Some notable moments from today’s episode include: 

  • 03:06 - Heather talks about how her book The Sum of Us: What Racism Costs Everyone and How We Can Prosper Together inspired her to create a podcast 
    • I wanted to hit the road again and really just focus on this idea of people coming together in communities, across their differences, really rebuilding the kind of America that our people deserve. And I brought this idea to Higher Ground, the Obamas’ production company and Spotify. And they were excited about it, too. So I've spent the last nine months on the road finding new stories of people coming together to win in their communities.” 
  • 05:25 - Heather shares what she found going from Author to Podcaster 
    • “You know, the first part was that I really kind of tossed the book up in the air and decided the “Sum of Us” podcast is not an adaptation of the book The Sum of Us, it's sort of a spinoff, a takeoff, another journey that's guided by the same principles that need to come together across lines of race. The way that racism has a cost for everyone, a real inquiry into what builds empathy and solidarity. Those themes are the same in the book and in the podcast, but the stories are mostly completely new and different.”
  • 10:35 - Heather shares what it took behind the scenes to travel across the country and produce a meaningful story
    • “There were just a team of producers, of engineers, of researchers. There were usually three or four people on the road helping to wrangle sources and scout locations and obviously be the ones holding the mics and making sure that everything sounded good. And so the series was really created by me at the very highest level. But it has been a real labor of love of so many people.” 

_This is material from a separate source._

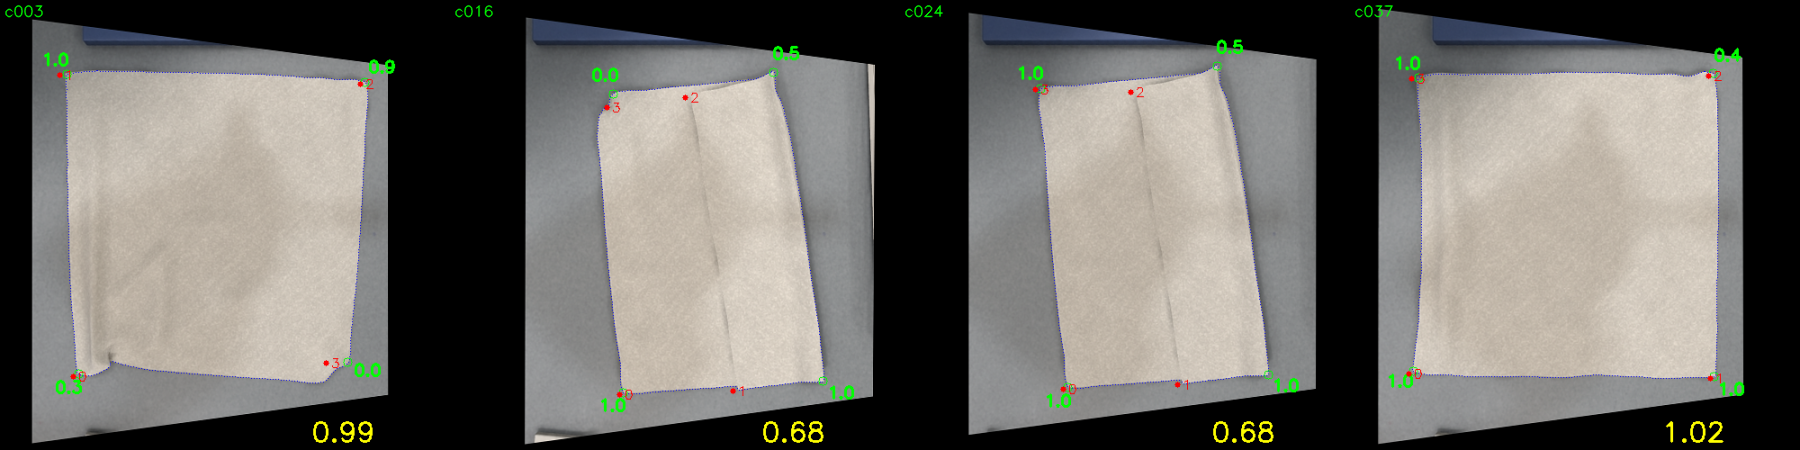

Coming off the success of her New York Times best-selling book, The Sum of Us: What Racism Costs Everyone and How We Can Prosper Together, author Heather McGhee is now joining the audio world. With her new podcast under the same name, The Sum of Us, Heather continues her journey across the U.S., telling stories of people coming together to create change in their communities. Heather joins us on Spotify: Mic Check to explain why she thinks it feels like we can't have nice things in America and what it will take to fix that.

 

Talkhouse Releases Two New Podcasts

This week, Talkhouse continues its busy season of programming to date with the launch of two brand-new podcasts created and hosted by Santigold (Noble Champions) and Kimbra (Playing With Fire). 

Released on October 31st, the first episode of Santigold's Noble Champions includes a roundtable talk about art and spirituality with Yasiin Bey and Sanford Biggers. A modern day salon, each installment of the weekly series will see host and creator Santigold sit down with some of today's leading artists, authors, activists and progressive thinkers who stand up, stick up and speak up for important causes, from Olivia Wilde and Questlove to Angela Yee, Bun B, Dan Kovalik, Idris Elba, Mary Anais Heglar, Rebecca Walker, Resmaa Menakem, Saul Williams and Tunde Adebimpe. 

Inspired by the artist Kandinsky, when he said that periods during which art has no noble champions are ones of retrogression, these intimate no-holds-barred conversations are where Santigold and her fellow "champions" try to make some sense out of our world, to push culture forward.
 

NYT Hard Fork On Musk & Twitter's Weird Future

“Hard Fork,” a new podcast from The New York Times, explores stories from the wild frontier of tech and the future that’s already here.


From the Metaverse to Generative A.I., veteran tech journalists Kevin Roose and Casey Newton discuss the latest stories in the world of tech and business with curiosity and humor, bringing listeners news, interviews and analysis from the bleeding edge. 


“The tech industry we’ve both covered for more than a decade is transforming into something new and strange, and this show is our way of trying to understand what’s happening and explain it to listeners,” said Roose and Newton. “It’s a smart, casual conversation that tells you where tech and business are going without overwhelming you — and might even give you some reasons for hope.”


The first four episodes of “Hard Fork” are out now.